Vos me disteis, ¡oh Dios!,
la inteligencia necesaria
para distinguir el bien del mal;
así, pues, desde el momento en que reconozco
que una cosa es mala, soy culpable,
porque no me esfuerzo en rechazarla.
Preservadme del orgullo,
que podría impedirme ver mis defectos
y de los malos Espíritus que podrían
excitarme a perseverar en ellos.
Entre mis imperfecciones,
reconozco que particularmente estoy inclinado
a ..... (decir el vicio que quieres dejar)

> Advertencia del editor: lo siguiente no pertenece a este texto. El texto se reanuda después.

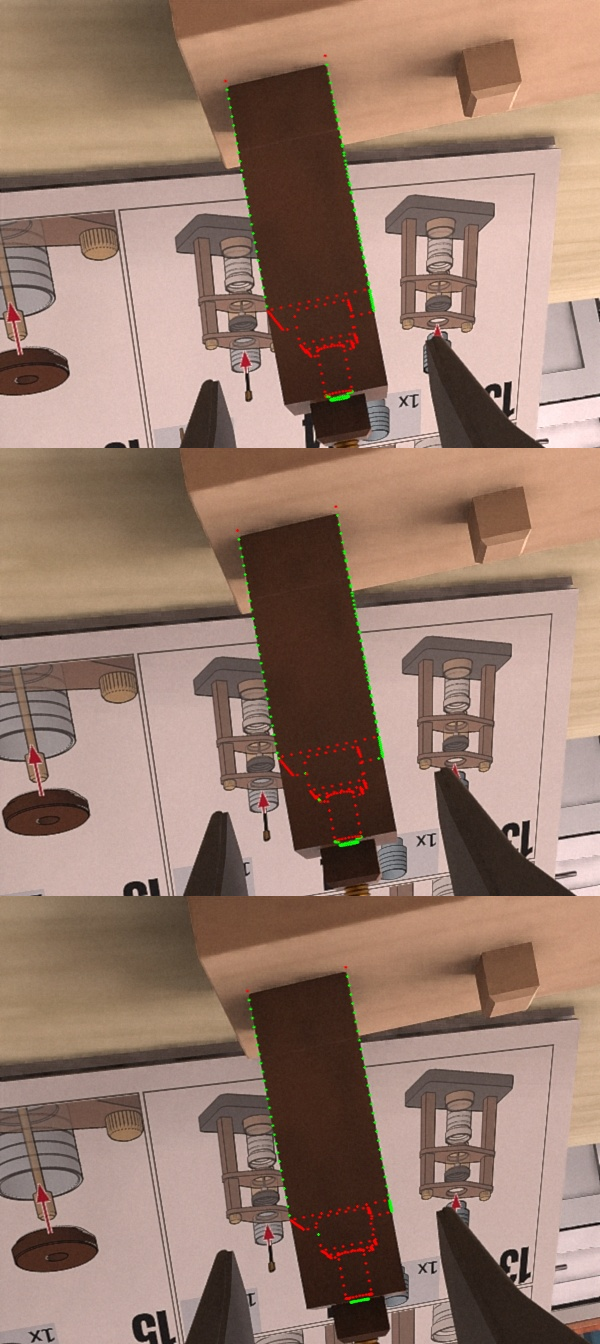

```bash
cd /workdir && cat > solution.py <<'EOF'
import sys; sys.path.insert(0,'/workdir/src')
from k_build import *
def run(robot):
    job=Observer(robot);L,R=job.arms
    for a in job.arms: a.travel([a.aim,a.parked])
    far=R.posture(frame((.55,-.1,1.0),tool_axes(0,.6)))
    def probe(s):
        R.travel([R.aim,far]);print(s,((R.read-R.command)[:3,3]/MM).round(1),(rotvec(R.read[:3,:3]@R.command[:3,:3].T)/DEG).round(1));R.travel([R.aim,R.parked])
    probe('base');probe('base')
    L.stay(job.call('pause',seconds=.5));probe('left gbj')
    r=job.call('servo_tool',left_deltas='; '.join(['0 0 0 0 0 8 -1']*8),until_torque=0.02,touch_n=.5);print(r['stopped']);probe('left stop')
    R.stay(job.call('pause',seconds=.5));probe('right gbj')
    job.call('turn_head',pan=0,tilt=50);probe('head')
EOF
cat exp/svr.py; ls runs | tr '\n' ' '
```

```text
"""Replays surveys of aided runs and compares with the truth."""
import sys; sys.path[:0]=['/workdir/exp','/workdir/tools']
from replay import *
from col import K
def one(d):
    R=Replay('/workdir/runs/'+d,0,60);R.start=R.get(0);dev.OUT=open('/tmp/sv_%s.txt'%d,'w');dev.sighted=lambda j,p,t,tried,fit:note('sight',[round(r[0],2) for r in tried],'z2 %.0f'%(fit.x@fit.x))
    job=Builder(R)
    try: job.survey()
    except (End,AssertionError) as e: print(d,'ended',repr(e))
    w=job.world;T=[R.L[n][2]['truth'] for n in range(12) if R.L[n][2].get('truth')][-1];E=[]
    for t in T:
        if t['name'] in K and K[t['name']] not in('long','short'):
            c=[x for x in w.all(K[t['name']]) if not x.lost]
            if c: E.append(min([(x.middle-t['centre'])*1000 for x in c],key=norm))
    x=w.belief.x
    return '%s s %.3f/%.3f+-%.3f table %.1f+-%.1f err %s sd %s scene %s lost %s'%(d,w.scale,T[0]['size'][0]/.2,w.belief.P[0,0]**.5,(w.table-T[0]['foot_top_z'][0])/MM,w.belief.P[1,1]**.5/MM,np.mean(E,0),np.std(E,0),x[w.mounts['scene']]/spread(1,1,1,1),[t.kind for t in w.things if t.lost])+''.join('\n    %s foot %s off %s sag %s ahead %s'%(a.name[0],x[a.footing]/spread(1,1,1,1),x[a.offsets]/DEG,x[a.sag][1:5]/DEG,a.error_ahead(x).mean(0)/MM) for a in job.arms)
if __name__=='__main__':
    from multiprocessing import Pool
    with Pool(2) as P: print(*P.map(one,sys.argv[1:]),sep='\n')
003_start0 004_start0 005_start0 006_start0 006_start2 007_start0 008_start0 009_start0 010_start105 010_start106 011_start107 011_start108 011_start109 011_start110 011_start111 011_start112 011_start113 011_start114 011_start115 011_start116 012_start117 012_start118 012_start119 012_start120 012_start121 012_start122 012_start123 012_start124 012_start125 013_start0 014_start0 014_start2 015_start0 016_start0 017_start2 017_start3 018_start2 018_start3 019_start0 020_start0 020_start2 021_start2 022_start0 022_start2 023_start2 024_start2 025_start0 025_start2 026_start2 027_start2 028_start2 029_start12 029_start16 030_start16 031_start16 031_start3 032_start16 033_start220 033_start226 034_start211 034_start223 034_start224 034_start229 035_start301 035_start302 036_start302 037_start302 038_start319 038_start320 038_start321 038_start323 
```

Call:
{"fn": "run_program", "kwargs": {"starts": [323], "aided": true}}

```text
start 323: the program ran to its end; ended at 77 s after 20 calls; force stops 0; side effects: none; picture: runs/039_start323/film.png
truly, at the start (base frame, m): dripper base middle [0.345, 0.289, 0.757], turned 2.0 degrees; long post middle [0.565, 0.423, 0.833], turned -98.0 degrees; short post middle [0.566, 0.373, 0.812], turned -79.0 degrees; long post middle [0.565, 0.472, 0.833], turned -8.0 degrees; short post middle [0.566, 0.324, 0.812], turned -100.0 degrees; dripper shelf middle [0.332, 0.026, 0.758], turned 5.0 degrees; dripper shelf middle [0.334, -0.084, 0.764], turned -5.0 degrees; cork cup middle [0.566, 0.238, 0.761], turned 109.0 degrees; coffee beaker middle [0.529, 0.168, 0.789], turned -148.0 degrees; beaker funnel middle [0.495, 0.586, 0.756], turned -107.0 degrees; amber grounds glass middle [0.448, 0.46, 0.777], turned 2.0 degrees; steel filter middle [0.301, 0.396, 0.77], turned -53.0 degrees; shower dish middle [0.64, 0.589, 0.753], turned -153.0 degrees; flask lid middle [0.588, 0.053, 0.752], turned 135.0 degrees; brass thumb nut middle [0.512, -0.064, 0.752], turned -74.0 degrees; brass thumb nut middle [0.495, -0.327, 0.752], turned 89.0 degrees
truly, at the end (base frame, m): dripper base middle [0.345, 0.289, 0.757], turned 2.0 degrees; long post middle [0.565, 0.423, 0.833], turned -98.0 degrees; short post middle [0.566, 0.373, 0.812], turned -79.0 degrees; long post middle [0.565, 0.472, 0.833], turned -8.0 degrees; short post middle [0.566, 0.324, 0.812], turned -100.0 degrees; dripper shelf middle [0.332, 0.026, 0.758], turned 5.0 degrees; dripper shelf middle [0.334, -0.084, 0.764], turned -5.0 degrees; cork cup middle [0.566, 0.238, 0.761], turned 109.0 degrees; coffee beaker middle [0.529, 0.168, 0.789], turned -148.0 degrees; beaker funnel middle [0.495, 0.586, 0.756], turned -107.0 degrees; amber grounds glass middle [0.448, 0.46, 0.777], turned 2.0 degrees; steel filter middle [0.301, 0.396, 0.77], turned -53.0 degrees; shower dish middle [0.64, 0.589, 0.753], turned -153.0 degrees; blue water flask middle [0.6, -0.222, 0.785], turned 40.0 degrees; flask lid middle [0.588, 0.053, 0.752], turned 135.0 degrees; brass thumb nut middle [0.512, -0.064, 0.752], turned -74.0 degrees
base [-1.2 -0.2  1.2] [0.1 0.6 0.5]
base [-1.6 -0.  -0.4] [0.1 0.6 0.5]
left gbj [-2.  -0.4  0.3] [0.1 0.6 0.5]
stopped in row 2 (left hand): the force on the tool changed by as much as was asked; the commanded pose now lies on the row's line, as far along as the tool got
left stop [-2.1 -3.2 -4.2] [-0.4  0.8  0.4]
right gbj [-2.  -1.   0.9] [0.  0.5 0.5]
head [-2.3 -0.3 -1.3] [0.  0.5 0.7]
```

y si no resisto a esta tentación
es por la costumbre que tengo de ceder a ella.
Vos no me habéis creado culpable,
porque sois justo, sino con una aptitud
igual tanto para el bien
como para el mal.
Si sigo el mal camino,
es por efecto de mi libre albedrío.
Pero, por la misma razón
que tengo la libertad de hacer el mal,
tengo también la de hacer el bien;
por consiguiente, tengo que cambiar de camino.
Mis defectos actuales son un resto
de las imperfecciones que conservé
de mis precedentes existencias;
es mi pecado original,
del cual me puedo despojar por mi voluntad
y con la asistencia de los buenos Espíritus.
Buenos Espíritus que me protegéis,
y sobre todo vos, mi ángel guardián,
dadme fuerzas para resistir
a las malas sugestiones y salir victorioso de la lucha.
Los defectos son barreras
que nos separan de Dios
y cada defecto superado será un paso dado
en la senda del progreso, que debe acercarme a Él.
El Señor, en su infinita misericordia
tuvo a bien concederme la existencia actual,
para que sirva a mi adelantamiento;
buenos Espíritus, ayudadme a aprovecharla,
con el fin de que no sea una existencia perdida para mí
y para que cuando Dios quiera retirármela,
salga mejor que cuando entré a ella.